The patchwork shades of green which are so familiar in the English countryside / The patchwork shades of green
The atmospheric aerial views of our farm, as you can see in this month’s video, show the fields divided by hedges which create the patchwork shades of green which are so familiar in the English countryside. Although the ‘hedge laying police’ is not strictly real there are many experts in the field who are well trained in this traditional trade. They would not recommend pallets and hurdles as the key ingredient for laying your own hedge, the Wildlife Trust has a brilliant guide here with seasonal instructions to create your own natural borders.
Hedgerows are a haven for wildlife.
The primary purpose of the hedgerows is to define our boundaries and keep the cattle and sheep in their fields; the farm stock could be seen relaxing next to the field edges for shade all day long in the very hot summer last year. Hedgerows are also a haven for wildlife, including nesting birds, and provide shelter and food for many of our native species, including hedgehogs.
‘Badgers are a valued species in the UK, protected by law. 25% of the European population is found in the UK, so we have an international responsibility to conserve them.’The Wildlife Trust
Another animal’s habitat in the ridge field we visit in this month’s video is the industrious family of badgers and their sett. They live harmoniously with our cattle, minus the potholes, but badgers are a contentious subject in areas where the infection is endemic.
As Sarah explains in the video, bovine TB is a disease which tragically calls for all infected cattle, sometimes all non-infected as well, to be culled therefore destroying a farmers livelihood.
The vaccination to prevent bovine TB cannot be used on cattle currently as it is not accredited, due to the interference in results of the tuberculin skin test used to diagnose the disease.

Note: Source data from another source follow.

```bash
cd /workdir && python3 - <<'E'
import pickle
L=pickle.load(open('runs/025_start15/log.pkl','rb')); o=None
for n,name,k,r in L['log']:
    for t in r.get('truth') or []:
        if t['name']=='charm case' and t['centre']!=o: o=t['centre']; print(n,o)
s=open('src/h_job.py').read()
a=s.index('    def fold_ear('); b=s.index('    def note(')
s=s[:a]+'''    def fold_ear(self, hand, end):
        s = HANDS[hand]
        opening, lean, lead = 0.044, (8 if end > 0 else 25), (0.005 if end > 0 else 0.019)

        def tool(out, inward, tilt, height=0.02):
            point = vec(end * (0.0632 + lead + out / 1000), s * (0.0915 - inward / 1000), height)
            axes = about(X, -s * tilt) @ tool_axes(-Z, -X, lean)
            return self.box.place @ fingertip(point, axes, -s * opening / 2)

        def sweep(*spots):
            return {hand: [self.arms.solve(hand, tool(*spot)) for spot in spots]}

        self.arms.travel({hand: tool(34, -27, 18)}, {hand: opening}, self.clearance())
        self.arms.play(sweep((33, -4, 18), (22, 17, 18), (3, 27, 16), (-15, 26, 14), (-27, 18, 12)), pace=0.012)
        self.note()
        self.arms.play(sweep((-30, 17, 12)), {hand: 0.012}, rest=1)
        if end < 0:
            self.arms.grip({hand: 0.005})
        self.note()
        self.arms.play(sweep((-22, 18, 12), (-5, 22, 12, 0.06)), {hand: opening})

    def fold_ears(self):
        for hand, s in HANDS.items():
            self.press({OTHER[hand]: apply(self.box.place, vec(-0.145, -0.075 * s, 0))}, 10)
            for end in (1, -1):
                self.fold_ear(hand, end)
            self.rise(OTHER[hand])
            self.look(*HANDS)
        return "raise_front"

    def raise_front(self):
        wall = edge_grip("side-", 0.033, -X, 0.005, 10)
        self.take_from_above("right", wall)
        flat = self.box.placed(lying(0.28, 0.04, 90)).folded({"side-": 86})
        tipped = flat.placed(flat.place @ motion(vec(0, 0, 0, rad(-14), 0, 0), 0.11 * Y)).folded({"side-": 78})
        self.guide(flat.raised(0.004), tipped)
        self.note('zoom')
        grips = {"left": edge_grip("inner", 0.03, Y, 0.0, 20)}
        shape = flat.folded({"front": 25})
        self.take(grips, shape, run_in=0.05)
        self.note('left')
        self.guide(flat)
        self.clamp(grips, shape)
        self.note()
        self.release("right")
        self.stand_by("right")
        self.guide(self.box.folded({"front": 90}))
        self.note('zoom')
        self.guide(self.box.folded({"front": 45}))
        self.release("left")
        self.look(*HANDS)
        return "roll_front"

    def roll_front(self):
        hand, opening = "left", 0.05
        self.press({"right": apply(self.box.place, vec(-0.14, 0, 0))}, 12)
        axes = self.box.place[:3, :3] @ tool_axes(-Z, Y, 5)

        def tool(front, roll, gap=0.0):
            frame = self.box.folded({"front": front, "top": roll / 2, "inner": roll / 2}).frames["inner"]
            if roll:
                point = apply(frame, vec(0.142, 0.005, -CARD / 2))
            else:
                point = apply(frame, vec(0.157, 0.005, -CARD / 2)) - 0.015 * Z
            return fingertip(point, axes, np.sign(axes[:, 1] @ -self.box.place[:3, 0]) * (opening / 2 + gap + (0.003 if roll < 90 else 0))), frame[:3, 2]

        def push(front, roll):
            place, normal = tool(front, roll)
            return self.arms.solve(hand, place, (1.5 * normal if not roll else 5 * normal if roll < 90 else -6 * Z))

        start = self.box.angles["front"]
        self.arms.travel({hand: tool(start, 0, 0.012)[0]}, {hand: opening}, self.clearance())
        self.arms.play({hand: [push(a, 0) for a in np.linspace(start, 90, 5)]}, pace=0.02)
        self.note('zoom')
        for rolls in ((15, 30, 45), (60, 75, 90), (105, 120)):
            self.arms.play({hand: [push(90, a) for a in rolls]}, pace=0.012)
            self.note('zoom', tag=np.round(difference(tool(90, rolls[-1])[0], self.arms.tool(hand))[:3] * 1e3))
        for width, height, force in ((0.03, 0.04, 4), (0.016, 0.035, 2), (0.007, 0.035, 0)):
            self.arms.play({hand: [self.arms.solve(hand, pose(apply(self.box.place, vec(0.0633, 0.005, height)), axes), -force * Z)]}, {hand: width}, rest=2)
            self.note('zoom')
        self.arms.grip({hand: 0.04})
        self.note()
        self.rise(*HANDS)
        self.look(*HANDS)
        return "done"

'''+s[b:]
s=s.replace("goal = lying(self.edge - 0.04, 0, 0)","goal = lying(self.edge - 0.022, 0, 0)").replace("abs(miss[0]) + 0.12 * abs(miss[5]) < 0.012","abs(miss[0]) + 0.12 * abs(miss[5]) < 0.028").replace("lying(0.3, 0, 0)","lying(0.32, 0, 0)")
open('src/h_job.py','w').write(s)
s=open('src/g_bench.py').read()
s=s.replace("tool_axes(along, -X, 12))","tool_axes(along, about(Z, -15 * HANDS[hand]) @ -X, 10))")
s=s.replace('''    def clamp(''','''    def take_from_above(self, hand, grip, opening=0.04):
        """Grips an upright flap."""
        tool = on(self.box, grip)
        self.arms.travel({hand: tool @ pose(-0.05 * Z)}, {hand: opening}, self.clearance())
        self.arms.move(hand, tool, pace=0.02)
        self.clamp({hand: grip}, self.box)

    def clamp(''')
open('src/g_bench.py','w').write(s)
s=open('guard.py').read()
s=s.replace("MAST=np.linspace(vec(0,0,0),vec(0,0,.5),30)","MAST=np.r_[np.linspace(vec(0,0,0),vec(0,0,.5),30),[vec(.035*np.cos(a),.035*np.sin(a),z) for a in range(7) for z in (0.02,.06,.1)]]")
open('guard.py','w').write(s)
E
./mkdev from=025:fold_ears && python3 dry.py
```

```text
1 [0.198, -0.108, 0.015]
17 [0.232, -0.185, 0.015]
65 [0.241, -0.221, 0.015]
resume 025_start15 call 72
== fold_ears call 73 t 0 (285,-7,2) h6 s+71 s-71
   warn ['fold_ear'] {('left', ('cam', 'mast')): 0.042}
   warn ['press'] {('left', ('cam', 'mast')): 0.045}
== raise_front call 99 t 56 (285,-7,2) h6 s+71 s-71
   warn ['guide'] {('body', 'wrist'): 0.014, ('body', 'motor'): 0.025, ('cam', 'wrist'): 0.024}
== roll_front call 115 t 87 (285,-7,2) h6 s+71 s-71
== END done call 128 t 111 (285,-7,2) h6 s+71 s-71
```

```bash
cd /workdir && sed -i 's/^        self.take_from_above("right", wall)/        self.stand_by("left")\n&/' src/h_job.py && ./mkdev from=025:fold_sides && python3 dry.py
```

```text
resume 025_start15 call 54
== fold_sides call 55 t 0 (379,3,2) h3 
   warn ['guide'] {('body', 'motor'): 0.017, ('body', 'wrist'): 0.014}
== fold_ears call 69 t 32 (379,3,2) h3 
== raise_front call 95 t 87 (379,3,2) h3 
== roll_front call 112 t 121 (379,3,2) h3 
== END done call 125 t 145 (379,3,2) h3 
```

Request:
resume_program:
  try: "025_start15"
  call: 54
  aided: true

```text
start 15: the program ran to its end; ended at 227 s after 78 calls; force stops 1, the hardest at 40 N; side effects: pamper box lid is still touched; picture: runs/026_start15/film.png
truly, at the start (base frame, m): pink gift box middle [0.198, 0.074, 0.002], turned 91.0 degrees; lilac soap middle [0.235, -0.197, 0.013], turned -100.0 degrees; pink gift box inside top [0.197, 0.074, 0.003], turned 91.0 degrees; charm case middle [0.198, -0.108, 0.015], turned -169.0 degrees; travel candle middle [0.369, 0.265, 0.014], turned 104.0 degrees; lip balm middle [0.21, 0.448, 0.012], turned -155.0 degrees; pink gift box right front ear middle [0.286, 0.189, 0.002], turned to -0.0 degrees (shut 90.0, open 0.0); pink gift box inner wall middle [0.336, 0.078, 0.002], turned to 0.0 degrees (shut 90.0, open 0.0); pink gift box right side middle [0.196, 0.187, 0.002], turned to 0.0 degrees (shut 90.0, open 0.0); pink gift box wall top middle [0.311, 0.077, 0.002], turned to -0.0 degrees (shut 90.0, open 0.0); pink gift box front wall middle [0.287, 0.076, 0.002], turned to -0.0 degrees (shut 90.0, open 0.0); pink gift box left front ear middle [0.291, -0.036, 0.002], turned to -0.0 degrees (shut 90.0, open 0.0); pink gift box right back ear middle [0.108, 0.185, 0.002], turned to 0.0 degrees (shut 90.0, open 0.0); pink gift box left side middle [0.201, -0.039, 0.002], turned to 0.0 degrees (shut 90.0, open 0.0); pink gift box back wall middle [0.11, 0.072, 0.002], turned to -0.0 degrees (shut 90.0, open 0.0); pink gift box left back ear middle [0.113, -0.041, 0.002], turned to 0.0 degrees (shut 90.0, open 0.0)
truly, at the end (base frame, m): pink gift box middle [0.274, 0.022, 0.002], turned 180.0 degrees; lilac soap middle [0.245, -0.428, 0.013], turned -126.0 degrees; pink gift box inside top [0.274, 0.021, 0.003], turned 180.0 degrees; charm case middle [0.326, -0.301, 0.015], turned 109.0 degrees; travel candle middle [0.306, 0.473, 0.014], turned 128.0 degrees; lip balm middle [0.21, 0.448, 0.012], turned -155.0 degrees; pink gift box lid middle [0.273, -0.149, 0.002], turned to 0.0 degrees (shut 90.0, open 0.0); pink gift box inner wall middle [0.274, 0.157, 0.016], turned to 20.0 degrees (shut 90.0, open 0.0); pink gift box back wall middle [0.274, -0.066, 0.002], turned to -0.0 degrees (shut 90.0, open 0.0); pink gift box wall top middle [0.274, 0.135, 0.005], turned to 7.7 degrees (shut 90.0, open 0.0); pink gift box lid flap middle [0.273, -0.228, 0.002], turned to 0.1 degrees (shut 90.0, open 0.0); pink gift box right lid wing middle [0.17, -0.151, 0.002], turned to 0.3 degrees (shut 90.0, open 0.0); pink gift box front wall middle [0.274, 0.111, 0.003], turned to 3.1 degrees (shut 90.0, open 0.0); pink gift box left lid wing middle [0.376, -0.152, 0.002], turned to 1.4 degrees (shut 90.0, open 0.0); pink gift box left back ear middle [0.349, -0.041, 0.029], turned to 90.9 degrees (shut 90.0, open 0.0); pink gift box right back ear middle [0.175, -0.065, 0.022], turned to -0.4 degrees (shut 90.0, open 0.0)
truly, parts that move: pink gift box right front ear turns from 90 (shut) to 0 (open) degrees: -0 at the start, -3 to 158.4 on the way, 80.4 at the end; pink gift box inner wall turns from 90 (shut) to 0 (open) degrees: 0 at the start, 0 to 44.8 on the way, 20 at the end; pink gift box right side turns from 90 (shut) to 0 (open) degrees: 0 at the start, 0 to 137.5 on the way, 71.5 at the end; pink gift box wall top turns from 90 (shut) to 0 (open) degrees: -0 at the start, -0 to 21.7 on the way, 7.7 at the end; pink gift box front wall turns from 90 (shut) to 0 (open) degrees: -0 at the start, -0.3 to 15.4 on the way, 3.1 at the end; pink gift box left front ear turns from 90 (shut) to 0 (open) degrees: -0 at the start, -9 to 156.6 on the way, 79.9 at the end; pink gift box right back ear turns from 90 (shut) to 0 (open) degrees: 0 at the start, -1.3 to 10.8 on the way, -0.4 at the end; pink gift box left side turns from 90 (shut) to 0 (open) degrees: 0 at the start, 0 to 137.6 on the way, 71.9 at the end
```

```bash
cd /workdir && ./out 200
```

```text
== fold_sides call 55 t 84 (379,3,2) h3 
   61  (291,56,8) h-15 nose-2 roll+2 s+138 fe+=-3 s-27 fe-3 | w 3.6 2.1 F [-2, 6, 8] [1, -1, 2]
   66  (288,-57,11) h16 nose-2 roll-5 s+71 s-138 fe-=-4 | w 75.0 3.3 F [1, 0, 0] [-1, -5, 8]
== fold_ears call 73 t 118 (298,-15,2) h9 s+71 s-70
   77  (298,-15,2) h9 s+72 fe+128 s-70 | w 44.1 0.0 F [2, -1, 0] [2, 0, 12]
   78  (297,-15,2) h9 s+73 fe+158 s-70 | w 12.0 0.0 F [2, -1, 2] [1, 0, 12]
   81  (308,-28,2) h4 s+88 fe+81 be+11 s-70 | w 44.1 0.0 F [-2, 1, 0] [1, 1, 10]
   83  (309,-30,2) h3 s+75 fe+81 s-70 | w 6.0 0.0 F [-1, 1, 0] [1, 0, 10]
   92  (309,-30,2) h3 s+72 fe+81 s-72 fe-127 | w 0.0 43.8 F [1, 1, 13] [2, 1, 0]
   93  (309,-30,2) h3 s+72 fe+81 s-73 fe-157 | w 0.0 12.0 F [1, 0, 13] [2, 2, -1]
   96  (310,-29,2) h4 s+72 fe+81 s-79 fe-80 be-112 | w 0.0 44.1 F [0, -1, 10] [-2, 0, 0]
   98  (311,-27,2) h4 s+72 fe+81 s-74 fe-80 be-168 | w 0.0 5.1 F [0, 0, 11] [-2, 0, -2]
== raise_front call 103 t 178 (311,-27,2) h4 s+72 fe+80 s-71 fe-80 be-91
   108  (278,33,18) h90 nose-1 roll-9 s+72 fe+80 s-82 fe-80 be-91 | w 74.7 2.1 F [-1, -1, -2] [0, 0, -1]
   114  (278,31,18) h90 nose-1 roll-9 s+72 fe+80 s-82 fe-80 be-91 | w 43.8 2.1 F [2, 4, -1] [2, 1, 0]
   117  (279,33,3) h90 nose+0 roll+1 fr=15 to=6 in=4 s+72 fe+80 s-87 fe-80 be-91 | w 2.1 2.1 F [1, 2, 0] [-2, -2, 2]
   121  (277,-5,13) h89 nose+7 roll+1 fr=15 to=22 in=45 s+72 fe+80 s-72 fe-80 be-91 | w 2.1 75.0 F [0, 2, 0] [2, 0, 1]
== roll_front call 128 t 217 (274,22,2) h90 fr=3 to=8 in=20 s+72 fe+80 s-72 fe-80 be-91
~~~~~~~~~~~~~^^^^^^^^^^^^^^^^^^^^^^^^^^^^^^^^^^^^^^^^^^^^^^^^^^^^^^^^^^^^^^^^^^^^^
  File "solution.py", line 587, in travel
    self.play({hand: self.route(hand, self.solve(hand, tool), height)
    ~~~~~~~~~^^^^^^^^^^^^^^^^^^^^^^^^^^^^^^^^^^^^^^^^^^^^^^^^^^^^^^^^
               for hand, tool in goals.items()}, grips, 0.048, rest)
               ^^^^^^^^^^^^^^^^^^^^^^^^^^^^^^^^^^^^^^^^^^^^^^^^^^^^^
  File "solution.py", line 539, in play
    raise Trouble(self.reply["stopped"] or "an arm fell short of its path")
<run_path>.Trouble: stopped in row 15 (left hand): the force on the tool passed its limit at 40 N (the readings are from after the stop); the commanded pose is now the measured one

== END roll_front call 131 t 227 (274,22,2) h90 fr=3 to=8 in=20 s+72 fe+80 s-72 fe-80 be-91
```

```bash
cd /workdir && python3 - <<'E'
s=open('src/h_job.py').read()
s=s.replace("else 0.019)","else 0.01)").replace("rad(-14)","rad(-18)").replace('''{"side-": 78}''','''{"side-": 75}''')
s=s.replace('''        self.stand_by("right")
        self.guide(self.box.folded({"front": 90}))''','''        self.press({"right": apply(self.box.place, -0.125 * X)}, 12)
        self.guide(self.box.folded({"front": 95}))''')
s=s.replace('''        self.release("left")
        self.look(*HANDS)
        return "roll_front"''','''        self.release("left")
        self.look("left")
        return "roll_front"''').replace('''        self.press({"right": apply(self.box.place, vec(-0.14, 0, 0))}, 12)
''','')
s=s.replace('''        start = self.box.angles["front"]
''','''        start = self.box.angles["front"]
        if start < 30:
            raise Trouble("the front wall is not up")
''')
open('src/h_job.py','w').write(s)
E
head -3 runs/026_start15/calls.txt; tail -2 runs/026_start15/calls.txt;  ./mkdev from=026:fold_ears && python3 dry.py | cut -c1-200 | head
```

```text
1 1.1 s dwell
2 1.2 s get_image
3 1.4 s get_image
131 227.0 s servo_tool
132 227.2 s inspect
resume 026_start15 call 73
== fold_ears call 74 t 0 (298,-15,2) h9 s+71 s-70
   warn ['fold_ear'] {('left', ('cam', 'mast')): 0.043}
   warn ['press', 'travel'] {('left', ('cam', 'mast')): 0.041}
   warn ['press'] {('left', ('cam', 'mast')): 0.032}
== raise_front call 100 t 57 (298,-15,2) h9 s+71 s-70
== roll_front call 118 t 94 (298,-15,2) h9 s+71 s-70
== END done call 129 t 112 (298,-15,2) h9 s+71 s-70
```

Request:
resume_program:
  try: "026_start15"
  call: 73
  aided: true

The Wildlife Trust is calling for badger culling to be banned and instead continue their work in vaccinating badgers, which is significantly cheaper than culling them. You can read more about it here.
So close together, yet so different.
She knows what each is good at and when; strategy.
In the winter home of the farm’s cattle, the Barn Field, we have a ridge and furrow landscape with old roots in the history of the land. The ridges are relics of ploughing strategies used in the Middle Ages; which saw typically one family per strip in an open field system using a non-reversible plough which piled up the soil in the centre to create the ridges. These ridges stayed dry, as they do today though they were much higher back then, which creates a clever drainage system to self irrigate the crops. Examples of ridge and furrow fields can only be seen on grassland like ours which is no longer ploughed.
We hope you enjoyed getting to know the lay of our land this month; the fields and their inhabitants which make up the family farm. We take huge pride in the history and knowledge of these fields, as Brenda Sutton Rose poetically concludes:
“This land pulses with life. It breathes in me; it breathes around me; it breathes in spite of me. When I walk on this land, I am walking on the heartbeat of the past and the future. And that’s only one of the reasons I am a farmer.”